You beat me to the punch after our little chat.
Hey Andrew,
I’m going to have to disagree with you on this one!
While I wouldn’t use it as a main source of traffic and income over the last month over 1,000 people have click on my links in twitter posts.
Now I’ve got my twitter linked to my other social sites and blogs so when I tweet it’s copied into across multiple sites and that’s where the traffic really starts to multiply depending on the time of day I can have 60 clicks within 2mins of posting a link.
Myles,
I don’t believe Twitter isn’t a viable source for traffic as far as niche marketers are concerned. It’s a networking tool.
1000 people over a month isn’t that much traffic either – did you see if it made sales? And is this the IM market?
Too much work to invest.
“1000 people over a month isn’t that much traffic either”
So if you sent say an email to 3000 people and only 1000 people clicked what’s the difference?
Email = 15 mins plus sending time and formatting etc.
Twitter = 2 mins direct to the point with a link.
Yes I made sale and commissions I’m not really in the IM niche but Joel Comm is and his using it to promote his new book and IPhone application.
Other great uses.
Survey’s
Product testing
Hey Myles,
Thanks for your input.
I don’t deny that you can generate traffic from it. And I don’t deny that it can help you with networking.
You mention 2 mins for a twitter post – but how many posts did you make in the month? How much time did you spend adding all the people to your followers to make the twitter posts effective?
What I want someone to prove is that you can spend an hour a day on twitter, and an hour a day on SEO/creating new offers/market research/testing affiliate programs/ other activities… and tweeting is going to make you more money for the time you spend.
And the market is important too. As I’ve mentioned before, you’re not going to see any results unless you’re in a market like IM where your customers are tech related, they hang out online, and use twitter. That cancels most “niche” marketers out right there.

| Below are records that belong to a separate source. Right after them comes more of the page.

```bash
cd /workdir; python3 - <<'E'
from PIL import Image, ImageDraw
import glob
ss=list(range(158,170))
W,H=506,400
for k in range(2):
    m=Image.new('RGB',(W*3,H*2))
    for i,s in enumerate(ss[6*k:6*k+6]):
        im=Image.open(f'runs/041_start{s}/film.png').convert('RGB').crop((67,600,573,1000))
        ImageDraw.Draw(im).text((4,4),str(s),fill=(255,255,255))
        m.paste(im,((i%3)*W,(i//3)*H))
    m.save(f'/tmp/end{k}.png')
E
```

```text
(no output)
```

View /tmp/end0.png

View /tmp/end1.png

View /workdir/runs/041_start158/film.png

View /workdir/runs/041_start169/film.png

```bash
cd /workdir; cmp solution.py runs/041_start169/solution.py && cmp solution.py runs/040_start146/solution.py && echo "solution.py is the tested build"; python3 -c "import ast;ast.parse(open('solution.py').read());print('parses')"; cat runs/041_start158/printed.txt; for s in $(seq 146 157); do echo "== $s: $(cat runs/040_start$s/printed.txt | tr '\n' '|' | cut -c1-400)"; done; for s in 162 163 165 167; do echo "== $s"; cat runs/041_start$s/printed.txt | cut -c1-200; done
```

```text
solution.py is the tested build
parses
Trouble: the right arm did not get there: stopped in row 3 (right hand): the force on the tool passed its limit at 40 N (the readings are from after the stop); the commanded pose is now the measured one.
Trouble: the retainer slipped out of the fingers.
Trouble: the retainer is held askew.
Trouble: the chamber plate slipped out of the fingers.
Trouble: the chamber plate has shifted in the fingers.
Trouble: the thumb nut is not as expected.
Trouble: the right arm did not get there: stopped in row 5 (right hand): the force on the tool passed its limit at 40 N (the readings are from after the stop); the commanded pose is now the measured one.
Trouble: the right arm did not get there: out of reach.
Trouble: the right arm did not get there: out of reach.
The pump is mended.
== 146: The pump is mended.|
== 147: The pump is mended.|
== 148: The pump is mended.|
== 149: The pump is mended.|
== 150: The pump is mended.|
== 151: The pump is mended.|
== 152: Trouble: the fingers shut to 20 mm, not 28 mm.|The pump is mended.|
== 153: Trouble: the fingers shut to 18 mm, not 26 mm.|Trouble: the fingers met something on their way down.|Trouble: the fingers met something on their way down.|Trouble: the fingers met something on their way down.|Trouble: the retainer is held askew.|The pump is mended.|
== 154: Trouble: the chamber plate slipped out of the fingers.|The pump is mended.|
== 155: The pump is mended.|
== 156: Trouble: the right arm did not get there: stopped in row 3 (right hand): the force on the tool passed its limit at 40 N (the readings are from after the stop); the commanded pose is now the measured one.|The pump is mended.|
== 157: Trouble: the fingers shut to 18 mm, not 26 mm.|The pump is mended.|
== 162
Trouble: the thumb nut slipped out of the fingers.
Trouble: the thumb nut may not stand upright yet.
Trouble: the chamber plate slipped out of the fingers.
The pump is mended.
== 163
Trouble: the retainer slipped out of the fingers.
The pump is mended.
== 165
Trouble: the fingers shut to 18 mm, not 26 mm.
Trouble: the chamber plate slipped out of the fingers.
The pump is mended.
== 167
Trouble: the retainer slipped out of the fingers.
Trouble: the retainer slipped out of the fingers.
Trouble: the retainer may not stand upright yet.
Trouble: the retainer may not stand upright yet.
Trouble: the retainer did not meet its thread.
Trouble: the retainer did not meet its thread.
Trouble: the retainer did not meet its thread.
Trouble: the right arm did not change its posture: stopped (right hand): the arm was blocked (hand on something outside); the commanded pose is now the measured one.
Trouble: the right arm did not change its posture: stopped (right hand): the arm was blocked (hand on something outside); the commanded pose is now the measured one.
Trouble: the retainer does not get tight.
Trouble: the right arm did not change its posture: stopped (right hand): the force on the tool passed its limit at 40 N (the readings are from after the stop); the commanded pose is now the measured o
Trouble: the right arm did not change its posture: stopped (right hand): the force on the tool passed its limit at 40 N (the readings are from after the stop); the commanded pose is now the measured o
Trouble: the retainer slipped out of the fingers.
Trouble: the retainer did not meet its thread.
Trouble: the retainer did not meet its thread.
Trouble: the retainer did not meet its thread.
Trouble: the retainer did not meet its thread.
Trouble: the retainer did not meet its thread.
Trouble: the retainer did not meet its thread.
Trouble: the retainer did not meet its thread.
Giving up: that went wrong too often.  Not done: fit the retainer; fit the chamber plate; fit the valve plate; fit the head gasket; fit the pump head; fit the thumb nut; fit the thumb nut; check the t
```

At the end of the day, I still feel that an ass tattoo paraded in the perfectly trafficked public place – coupled with an arrest, a tv interview, and a dash of public notoriety would on the whole generate more traffic.
Andrew
Andrew,
Could you explain why mega marketers, like John Reese, twit like mad while they lead up to a product launch?
And while most twit-heads blast sales links on twitter, the ones that seem to “get it” post really neat, useful stuff, and then slowly build up to any launches they are doing.
I think John did about 1-3 million in the first two days…
I agree – while Twitter may be a good tool, I think time is spent much better on different marketing activities.
Just because it has some effect doesn’t make it worth spending time on in favour of stronger tools.
Josh
Jack,
I’d love to!
Because he already has a MASSIVE following, MASSIVE respect in the industry, and he knows that now his target market hangs out there. He could do tweets, email his list, myspace bulletin, whatever. He’s already got the respect, he’s already the industry leader, he’s already got the leverage.
In return I’d like to ask question:
Did John Reese BECOME who he is, achieve that level, BY tweeting?
…
I’m talking about the effectiveness of twitter for every day people. I’m talking about whether it’s effective for you and me, where we are now, to spend our time writing and reading useless little messages about what we had for lunch and what movie we’re seeing tonight.
For me, I’d rather spend the time elsewhere.
Andrew
Andrew,
I think you nail it right on the mark. John spent a good year providing really good content to his subscribers, so much so, that it went viral, and when he finally did his traffic secrets launch, i think he could have done 200k without a sales page.
So, perhaps you could provide super useful content, enough so that others tell their friends to go follow you.
Actually, I think the best thing is some of the free tools that link up things like your blog, and auto-post it to your twitter account. That way, you get dual leverage for a single activity.
Do you use these tools?
Nice one Andrew!!
Bout time someone talks sense to all new marketing people….. Quite frankly: Twitter is for twits that have nothing else to do and follow some new marketing guru idiot like blind sheep (Not that John Reese falls into this category – he used it well to create interest and controversy. But, not everyone has a following like John Rees).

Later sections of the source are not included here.